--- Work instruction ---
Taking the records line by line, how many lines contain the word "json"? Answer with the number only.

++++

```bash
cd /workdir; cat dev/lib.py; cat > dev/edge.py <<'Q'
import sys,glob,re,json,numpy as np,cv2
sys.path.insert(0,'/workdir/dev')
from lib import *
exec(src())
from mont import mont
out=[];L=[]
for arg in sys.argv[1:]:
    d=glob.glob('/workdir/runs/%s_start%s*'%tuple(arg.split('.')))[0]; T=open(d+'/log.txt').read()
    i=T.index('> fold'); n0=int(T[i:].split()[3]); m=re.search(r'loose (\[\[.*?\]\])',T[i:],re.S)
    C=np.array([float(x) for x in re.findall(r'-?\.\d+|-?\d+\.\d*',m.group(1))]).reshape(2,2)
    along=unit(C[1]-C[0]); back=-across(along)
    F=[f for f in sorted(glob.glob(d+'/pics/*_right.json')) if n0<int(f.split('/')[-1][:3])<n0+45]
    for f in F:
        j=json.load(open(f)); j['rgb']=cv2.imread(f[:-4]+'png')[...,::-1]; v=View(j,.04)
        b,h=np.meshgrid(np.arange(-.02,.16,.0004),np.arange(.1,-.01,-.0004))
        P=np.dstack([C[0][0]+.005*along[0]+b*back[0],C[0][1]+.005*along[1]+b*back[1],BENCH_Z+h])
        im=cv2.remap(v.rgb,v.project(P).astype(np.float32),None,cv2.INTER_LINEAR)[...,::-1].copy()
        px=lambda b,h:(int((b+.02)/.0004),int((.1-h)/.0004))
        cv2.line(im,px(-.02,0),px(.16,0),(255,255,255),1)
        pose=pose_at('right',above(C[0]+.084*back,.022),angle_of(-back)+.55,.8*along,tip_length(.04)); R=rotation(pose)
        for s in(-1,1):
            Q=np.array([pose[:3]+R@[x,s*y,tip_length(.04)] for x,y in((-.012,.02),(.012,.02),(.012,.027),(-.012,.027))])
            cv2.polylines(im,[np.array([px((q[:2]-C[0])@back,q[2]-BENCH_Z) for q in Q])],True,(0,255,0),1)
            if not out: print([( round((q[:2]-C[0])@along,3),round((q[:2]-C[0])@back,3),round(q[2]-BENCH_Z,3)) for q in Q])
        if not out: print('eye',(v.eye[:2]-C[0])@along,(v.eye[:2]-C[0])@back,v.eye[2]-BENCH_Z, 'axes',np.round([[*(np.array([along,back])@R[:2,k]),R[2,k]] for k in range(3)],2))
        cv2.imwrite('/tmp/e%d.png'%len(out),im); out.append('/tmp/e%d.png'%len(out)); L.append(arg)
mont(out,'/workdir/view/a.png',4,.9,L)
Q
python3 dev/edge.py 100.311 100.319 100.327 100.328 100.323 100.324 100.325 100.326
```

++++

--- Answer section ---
3